半導体や映画、金融といったさまざまな事業を抱えるソニー。経営陣は、創業者から受け継ぐ技術力が生み出す事業間の相乗効果を強調し始めた。アナリストは、多様な事業を抱えることが収益や株価の下押し要因となるコングロマリット・ディスカウントに陥っているとの批判をかわすためとみている。

  「テクノロジーは多様な事業を貫き、力を与えるもの」。吉田憲一郎社長兼最高経営責任者(CEO)は18日に行ったテクノロジー・デーでの会見で述べた。同様の規模で、技術中心に紹介するイベントを行うのは初めて。

Sony Corp. CEO Kenichiro Yoshida Speaks at the Company's Technology Day

テクノロジー・デーで登壇したソニー・吉田憲一郎社長(18日)

Photographer: Kiyoshi Ota/Bloomberg

  ソニーは前日、アクティビスト(物言う株主)のダニエル・ローブ氏が率いる米ヘッジファンド、サード・ポイントの半導体部門分離要求に対し、拒否する姿勢を表明。株主向けの書簡でも、「今やエンタテイメント事業はテクノロジーと直接結びついている」と強調していた。

  SBI証券の和泉美治シニアアナリストは電話取材で、ソニーが改めてテクノロジーを重視する姿勢を示したことを「サードポイントに対する裏の回答」と分析。人工知能(AI)技術がエンターテインメントや金融にも波及するものだと示すことで「One Sony(ワンソニー)としての取り組みで成果を出していくという意思表示だった」と指摘した。

  吉田社長は会見で、3次元コンピューターグラフィックスを瞬時に再現するレイトレーシング技術は映画に加え、次世代プレイステーション(PS)でも活用可能だと述べた。外科用内視鏡や手術用顕微鏡にも画像センサーや映像の撮影、伝送の技術が応用されていると説明した。

ソニーの研究開発費の推移

20年3月期は5000億円の予想

出所:ブルームバーグ

  今期(2020年3月期)の研究開発費は5000億円となり、リーマン・ショックが起きた09年3月期の水準を上回る見込み。今期の営業利益見通しのうち、映像・音響機器や半導体から上げるのは3割にとどまり、ゲームや金融、音楽、映画も重要な収益源となる。

  創業者の一人である井深大氏は1946年1月、前身の「東京通信工業」の設立趣意書で「真面目なる技術者の技能を、最高度に発揮せしむべき自由闊達にして愉快なる理想工場の建設」を目指した。それから70年あまりが経過し、吉田社長は今回の技術紹介イベントの冒頭、ソニーの存在意義について「クリエイティビティとテクノロジーの力で世界を感動で満たす」と強調した。

  野村証券の岡崎優アナリストは電話取材で、インターネットやスマートフォンの普及により、「テクノロジーとエンタテインメントの2つの業界が融合に向かっている」と指摘。「2つを併せ持つソニーがユニークな事業ポートフォリオをどう生かしていくのか」に注目すると話した。

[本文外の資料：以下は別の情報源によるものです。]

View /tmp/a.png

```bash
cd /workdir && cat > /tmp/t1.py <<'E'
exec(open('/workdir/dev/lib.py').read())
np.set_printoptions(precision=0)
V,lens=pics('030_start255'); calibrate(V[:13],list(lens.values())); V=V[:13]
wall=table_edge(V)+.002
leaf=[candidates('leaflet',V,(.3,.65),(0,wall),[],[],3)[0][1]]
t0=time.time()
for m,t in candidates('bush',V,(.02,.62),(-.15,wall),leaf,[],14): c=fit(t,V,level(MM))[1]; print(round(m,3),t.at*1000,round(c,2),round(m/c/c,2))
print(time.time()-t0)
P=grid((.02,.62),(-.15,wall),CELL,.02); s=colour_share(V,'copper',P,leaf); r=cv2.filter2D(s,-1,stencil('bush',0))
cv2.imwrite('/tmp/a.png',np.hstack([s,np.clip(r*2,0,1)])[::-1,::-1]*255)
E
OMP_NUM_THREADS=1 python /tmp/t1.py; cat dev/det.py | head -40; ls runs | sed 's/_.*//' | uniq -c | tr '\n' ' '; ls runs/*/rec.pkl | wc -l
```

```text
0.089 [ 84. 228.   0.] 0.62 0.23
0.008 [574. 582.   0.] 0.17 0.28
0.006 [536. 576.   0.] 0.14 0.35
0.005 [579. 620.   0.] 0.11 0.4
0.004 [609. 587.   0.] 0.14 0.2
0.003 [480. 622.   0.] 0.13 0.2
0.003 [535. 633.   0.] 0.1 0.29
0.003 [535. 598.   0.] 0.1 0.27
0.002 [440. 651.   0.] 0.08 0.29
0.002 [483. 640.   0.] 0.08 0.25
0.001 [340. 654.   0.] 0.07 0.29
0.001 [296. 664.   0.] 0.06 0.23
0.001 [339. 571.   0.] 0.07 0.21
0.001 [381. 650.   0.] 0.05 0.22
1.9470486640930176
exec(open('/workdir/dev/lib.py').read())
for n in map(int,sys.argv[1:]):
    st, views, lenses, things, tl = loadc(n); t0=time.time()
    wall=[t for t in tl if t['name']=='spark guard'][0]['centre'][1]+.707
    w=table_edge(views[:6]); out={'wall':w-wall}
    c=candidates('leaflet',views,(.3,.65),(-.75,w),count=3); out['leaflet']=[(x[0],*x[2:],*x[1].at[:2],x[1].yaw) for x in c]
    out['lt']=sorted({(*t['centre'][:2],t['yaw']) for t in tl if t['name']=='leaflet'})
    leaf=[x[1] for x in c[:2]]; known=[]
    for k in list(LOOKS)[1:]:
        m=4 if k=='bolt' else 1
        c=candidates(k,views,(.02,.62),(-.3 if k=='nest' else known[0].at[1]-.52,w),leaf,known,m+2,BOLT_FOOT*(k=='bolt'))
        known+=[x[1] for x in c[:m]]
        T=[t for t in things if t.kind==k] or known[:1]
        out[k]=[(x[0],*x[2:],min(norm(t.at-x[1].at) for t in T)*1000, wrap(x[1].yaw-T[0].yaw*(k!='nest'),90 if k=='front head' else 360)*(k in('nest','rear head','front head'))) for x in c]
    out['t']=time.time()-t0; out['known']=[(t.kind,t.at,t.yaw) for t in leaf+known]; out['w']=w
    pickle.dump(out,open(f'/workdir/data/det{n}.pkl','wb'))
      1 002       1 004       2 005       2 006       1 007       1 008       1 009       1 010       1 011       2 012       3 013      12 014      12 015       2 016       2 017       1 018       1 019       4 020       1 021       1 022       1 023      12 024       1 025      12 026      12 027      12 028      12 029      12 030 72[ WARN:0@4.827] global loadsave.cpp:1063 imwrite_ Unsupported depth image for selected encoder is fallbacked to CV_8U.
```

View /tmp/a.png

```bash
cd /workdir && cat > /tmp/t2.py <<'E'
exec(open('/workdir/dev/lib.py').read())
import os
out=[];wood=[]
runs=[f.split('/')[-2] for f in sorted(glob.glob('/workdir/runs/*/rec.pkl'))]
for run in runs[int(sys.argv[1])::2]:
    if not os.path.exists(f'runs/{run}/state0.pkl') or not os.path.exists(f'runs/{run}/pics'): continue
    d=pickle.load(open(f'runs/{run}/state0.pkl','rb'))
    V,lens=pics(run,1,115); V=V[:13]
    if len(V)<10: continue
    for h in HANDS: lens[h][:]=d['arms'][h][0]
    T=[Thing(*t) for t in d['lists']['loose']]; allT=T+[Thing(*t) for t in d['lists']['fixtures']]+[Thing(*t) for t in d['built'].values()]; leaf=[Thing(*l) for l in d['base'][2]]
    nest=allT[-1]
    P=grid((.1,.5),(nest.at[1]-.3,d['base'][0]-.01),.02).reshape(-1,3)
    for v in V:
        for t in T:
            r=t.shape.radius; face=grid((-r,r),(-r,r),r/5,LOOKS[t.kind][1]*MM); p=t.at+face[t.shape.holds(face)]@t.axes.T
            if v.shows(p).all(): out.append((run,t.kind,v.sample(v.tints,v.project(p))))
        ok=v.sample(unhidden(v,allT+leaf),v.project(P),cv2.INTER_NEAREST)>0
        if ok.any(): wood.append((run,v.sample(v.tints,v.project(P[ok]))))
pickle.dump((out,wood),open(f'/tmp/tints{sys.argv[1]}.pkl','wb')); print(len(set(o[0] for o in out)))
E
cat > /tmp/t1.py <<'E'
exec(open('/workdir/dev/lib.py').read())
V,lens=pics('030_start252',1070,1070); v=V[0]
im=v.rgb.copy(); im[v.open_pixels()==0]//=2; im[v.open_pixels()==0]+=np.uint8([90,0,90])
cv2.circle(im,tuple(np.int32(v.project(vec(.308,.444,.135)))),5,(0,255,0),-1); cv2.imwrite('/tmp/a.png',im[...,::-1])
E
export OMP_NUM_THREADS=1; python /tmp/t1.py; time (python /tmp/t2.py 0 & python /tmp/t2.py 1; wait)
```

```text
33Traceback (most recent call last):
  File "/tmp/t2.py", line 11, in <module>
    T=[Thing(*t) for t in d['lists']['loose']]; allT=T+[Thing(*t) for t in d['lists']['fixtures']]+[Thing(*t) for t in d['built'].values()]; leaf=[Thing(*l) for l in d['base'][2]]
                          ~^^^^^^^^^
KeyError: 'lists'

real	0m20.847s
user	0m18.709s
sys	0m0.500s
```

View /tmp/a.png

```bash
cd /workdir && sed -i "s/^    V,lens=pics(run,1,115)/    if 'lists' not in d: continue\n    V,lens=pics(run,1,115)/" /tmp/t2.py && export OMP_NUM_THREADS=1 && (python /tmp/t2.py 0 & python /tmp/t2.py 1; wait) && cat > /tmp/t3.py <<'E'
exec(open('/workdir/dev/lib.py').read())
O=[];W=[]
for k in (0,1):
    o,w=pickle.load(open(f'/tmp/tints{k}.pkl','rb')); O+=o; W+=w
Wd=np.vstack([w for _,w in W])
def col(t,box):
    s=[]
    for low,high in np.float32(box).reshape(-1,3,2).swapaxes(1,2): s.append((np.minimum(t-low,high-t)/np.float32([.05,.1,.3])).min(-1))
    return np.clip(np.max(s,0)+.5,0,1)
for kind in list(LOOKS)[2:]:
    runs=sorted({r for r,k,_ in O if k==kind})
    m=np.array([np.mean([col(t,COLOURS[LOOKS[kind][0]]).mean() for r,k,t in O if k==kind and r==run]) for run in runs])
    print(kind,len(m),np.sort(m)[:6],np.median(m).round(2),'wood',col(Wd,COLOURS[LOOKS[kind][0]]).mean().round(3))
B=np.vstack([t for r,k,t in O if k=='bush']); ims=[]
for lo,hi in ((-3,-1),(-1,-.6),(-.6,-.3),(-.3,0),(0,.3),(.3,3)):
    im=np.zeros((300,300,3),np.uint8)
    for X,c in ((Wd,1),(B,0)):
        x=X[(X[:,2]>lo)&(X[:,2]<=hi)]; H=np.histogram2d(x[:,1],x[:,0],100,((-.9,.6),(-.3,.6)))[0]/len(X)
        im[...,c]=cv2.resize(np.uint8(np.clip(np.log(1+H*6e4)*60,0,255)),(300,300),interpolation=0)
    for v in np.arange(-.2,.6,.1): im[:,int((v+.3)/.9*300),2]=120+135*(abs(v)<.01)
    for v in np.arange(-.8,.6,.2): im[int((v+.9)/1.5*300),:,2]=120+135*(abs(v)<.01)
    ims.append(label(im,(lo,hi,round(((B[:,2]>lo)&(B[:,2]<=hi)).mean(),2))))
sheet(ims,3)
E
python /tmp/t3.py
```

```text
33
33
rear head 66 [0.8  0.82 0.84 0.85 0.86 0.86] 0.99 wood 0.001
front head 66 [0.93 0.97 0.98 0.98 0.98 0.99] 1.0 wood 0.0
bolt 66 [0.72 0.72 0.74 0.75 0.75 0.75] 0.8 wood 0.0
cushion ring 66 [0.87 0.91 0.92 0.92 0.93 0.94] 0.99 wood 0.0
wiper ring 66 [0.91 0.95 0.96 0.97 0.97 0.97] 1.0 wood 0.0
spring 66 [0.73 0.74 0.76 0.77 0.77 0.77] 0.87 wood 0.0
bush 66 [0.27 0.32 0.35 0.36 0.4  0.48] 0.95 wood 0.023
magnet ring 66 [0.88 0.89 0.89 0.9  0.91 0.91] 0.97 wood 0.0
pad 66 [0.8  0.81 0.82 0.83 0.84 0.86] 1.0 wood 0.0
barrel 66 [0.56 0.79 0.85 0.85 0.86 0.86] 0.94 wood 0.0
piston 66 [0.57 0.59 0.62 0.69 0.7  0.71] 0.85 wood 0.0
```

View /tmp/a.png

Sony Computer Science Laboratories Inc. Researcher Ken Endo

CSL研究員の遠藤謙氏

Photographer: Toru Hanai/Bloomberg

  テクノロジー・デーでは、1988年に設立されたソニーコンピュータサイエンス研究所(CSL)も紹介された。東京とパリに35人のリサーチャーを抱える少数精鋭で、研究テーマは「世のため、人のため」になるものという以外に制約はない。研究員の遠藤謙氏はロボット義足の研究を続けており、現在は四肢欠損で生まれた「五体不満足」の著者、乙武洋匡さんがロボット義足で二足歩行することを支援している。

  自身もAI研究の第一人者である北野宏明所長はブルームバーグの取材に、「世の中がこうなるに違いないとか、こういうものを作りたいとか、どの技術もソニーのビジネスのために作ったわけではない」と話す。ただ結果的に製品や生産技術に応用された例は多く、犬型ロボット「アイボ」やPSの基本ソフト(OS)、工場の歩留まり管理などにCSL発の技術が生かされているという。